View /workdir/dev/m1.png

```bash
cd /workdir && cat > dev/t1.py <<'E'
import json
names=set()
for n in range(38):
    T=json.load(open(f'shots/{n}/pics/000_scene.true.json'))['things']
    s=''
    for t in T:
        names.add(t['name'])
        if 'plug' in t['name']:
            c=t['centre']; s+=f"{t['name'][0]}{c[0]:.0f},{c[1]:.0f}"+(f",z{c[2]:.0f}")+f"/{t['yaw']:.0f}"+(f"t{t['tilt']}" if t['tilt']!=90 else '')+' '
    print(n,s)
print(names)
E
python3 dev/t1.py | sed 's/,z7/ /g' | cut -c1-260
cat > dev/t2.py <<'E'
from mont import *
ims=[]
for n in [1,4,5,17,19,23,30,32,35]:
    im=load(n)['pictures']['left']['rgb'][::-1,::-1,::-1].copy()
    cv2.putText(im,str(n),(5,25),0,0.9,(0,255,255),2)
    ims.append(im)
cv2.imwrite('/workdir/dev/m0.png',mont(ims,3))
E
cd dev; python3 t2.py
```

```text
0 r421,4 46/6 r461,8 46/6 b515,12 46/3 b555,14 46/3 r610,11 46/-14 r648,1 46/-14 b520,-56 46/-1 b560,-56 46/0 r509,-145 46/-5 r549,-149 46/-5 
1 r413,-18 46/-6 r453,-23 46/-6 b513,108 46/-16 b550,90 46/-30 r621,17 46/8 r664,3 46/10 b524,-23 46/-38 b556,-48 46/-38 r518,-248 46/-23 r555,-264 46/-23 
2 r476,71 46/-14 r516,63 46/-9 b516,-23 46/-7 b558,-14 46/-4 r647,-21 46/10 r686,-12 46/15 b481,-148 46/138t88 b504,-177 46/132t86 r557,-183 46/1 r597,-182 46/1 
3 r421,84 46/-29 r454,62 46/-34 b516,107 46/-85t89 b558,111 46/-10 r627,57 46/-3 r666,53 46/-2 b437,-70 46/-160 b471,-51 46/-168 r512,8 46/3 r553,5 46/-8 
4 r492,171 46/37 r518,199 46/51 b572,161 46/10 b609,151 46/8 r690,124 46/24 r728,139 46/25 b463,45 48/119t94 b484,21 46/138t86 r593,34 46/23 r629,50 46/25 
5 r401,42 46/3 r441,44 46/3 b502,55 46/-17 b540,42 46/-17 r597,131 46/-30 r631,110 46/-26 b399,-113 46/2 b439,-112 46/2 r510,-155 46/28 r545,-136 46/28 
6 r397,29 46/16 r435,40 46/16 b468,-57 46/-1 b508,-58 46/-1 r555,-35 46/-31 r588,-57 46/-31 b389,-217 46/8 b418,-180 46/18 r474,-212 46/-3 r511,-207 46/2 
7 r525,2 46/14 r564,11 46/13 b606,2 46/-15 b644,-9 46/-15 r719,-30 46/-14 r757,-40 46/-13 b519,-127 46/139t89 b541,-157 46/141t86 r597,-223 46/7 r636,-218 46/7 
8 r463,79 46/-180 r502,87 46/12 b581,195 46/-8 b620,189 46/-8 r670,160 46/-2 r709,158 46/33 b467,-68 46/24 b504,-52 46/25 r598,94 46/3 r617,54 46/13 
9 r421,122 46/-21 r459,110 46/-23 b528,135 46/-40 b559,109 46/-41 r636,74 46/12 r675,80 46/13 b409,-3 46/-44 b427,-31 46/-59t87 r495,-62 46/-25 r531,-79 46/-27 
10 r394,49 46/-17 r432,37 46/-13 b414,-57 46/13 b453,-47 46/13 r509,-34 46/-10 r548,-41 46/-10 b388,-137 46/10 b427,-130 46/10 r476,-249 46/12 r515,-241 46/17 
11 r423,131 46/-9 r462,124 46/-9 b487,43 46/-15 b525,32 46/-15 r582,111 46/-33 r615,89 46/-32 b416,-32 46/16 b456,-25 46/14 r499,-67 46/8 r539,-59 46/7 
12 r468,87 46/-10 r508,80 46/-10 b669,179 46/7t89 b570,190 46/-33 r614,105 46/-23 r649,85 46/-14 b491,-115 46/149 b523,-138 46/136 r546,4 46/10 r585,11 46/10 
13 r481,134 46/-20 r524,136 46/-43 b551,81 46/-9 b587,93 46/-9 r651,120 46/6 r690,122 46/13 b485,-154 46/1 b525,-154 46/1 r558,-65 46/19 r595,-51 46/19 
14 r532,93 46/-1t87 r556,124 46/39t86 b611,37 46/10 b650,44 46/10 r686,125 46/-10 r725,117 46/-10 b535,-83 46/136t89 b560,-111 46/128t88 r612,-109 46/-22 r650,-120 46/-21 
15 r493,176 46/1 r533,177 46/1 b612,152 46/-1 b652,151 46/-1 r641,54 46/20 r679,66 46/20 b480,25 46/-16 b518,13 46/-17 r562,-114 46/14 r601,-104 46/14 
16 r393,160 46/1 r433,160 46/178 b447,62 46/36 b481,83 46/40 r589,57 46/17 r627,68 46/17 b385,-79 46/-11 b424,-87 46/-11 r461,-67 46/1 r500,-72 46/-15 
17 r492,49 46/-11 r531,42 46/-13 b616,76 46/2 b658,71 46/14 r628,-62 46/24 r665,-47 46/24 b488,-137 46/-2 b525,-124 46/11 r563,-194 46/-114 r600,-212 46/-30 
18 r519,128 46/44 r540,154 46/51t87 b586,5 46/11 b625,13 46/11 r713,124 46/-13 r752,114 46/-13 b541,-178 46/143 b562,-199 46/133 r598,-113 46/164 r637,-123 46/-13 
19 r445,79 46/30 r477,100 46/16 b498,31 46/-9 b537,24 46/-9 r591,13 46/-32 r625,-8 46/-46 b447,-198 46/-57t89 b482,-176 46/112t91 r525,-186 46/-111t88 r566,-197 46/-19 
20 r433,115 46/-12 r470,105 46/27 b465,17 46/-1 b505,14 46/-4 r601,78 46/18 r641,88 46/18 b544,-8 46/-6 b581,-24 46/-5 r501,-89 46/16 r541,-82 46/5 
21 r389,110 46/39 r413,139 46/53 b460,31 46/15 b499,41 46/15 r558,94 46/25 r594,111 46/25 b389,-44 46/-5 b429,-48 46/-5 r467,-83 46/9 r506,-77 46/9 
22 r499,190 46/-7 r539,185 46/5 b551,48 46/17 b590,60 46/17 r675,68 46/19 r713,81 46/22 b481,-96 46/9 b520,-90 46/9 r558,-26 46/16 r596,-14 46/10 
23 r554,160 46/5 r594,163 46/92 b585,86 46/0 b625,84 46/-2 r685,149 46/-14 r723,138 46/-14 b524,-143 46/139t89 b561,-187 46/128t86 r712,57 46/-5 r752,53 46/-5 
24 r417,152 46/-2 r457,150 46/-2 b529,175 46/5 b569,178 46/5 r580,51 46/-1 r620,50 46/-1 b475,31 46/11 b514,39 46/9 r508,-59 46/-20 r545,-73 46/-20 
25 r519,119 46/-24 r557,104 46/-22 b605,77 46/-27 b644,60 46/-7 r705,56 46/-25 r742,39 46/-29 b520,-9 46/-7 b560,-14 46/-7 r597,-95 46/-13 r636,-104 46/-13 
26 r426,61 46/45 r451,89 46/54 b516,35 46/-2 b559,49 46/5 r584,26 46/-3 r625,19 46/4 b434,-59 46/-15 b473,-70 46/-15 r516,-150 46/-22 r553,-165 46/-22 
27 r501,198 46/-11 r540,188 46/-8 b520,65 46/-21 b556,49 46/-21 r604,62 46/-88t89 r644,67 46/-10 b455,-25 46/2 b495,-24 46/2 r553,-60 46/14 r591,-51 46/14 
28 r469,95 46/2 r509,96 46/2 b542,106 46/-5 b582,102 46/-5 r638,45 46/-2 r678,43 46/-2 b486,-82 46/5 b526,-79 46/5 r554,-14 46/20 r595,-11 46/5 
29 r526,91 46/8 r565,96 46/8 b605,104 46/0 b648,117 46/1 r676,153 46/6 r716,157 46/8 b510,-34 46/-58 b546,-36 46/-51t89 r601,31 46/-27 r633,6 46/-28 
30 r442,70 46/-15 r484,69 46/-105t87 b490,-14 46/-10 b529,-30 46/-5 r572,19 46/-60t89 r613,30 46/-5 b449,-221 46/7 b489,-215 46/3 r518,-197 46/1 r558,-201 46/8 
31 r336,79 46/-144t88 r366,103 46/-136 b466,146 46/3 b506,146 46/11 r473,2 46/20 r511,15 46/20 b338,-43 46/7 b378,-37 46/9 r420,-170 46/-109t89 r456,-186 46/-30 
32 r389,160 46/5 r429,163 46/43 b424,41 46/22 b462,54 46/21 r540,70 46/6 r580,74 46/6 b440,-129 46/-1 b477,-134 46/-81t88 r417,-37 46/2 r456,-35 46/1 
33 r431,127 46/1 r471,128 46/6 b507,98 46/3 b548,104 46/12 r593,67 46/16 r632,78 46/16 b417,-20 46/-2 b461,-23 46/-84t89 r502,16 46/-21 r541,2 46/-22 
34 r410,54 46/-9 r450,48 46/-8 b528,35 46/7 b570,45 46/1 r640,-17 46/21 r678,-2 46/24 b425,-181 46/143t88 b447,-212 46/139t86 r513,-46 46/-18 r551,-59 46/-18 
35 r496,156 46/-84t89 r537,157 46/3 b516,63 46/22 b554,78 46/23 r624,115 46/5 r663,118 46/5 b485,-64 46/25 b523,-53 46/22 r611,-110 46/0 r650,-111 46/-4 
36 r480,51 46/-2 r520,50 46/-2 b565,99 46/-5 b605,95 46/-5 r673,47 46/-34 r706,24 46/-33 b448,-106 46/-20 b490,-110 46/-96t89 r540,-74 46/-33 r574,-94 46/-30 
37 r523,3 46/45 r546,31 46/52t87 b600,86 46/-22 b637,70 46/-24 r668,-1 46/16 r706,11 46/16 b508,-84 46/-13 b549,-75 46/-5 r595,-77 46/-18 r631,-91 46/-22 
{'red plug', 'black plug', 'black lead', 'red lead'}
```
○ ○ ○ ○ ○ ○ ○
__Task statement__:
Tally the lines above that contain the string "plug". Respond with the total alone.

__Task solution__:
2